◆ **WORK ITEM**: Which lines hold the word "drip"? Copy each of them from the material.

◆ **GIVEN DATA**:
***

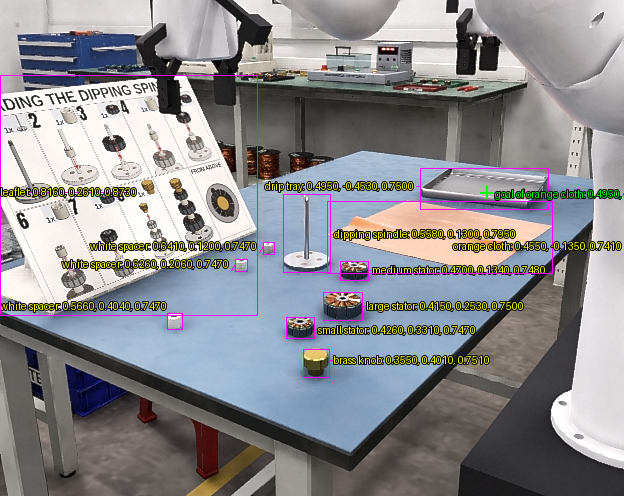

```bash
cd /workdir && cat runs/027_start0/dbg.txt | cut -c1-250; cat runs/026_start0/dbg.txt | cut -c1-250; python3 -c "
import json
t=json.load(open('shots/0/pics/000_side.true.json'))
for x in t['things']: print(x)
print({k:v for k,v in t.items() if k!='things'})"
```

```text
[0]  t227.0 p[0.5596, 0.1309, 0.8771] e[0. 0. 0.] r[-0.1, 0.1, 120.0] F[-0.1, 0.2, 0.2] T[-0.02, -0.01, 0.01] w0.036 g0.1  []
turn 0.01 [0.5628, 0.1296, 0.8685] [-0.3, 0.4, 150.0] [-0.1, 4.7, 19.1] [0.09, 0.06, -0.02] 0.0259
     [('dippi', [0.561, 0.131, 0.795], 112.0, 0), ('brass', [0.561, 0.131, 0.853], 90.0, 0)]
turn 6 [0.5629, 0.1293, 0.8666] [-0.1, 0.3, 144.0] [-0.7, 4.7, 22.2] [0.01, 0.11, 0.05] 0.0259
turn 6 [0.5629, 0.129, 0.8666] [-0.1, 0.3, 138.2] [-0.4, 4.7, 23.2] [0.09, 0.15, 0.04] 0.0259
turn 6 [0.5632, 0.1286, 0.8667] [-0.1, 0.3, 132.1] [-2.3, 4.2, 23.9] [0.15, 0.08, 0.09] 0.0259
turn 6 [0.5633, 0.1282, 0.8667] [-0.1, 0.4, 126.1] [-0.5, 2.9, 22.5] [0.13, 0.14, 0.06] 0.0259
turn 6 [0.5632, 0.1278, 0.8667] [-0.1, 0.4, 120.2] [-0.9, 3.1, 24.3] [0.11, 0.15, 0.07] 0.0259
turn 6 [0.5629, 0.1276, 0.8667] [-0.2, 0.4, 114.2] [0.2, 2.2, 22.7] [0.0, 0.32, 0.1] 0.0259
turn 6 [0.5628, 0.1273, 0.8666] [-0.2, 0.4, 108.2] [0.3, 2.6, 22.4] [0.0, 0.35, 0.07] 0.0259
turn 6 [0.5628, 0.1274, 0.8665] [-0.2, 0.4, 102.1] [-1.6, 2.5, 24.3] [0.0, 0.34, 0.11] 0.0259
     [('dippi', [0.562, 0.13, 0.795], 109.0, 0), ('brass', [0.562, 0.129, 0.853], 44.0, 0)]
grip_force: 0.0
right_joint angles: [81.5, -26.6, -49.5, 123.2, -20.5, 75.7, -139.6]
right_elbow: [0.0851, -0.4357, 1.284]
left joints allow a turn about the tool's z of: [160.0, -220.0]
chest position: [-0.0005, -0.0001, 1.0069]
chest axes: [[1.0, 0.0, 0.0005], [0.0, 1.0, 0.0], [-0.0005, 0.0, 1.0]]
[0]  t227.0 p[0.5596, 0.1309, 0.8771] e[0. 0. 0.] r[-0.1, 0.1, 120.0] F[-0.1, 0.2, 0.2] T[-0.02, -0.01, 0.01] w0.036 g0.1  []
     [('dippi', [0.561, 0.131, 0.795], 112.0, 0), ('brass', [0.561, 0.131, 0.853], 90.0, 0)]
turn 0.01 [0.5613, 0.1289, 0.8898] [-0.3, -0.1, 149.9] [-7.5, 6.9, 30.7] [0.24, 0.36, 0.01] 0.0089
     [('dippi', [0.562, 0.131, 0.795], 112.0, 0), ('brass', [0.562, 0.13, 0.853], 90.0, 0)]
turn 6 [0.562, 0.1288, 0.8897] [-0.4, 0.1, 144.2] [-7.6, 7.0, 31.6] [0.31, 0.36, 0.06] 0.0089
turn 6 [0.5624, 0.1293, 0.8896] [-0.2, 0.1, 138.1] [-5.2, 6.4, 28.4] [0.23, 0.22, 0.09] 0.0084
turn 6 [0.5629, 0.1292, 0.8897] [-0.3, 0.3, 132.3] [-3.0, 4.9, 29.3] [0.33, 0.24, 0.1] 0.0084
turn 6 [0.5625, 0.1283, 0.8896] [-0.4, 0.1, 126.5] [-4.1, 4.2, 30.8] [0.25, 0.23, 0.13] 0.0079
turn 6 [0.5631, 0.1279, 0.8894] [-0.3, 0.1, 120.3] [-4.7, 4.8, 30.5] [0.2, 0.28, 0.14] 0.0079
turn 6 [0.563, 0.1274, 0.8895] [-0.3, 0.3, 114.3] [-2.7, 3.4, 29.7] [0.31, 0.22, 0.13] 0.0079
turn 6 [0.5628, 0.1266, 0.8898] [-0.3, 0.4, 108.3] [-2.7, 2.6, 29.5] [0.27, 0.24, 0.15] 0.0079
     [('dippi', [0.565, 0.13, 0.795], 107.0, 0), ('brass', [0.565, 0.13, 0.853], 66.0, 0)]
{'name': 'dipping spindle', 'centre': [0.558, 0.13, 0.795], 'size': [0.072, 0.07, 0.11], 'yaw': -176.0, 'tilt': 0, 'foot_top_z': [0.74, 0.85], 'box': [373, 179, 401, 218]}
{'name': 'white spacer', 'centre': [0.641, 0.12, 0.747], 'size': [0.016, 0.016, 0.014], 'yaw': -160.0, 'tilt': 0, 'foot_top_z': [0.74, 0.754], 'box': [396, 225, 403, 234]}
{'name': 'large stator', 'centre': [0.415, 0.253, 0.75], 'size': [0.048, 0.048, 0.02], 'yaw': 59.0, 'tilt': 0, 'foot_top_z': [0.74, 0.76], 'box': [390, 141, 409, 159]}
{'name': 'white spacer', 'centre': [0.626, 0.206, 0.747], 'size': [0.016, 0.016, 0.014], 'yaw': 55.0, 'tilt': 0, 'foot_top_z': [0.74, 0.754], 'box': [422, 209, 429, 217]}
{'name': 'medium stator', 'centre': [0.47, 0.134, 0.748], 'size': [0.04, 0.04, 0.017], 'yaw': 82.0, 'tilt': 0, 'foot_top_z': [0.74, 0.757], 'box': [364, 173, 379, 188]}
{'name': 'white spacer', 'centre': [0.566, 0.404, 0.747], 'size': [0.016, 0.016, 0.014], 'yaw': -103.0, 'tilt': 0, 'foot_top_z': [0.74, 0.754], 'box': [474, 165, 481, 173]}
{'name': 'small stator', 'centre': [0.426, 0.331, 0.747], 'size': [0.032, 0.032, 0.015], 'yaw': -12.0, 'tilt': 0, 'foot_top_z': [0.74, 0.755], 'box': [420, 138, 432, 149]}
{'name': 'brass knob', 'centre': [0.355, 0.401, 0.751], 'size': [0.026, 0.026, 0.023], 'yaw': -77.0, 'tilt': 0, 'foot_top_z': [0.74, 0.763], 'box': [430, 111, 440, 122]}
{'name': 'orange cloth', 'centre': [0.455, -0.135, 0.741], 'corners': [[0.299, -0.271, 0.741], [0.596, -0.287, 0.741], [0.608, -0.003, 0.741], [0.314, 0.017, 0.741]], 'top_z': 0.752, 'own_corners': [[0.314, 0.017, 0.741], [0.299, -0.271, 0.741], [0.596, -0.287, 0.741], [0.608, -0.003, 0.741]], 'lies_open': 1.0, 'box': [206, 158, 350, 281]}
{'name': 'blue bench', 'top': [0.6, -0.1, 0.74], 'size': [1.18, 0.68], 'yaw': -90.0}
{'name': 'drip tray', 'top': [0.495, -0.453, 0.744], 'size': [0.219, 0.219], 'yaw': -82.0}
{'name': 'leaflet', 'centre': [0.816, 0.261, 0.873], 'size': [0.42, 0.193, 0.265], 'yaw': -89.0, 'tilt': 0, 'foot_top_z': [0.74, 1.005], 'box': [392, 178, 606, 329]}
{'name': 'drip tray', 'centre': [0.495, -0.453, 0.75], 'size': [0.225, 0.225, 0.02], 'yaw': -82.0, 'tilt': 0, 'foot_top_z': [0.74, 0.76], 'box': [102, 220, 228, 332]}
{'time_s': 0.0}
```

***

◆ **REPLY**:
{'name': 'drip tray', 'top': [0.495, -0.453, 0.744], 'size': [0.219, 0.219], 'yaw': -82.0}
{'name': 'drip tray', 'centre': [0.495, -0.453, 0.75], 'size': [0.225, 0.225, 0.02], 'yaw': -82.0, 'tilt': 0, 'foot_top_z': [0.74, 0.76], 'box': [102, 220, 228, 332]}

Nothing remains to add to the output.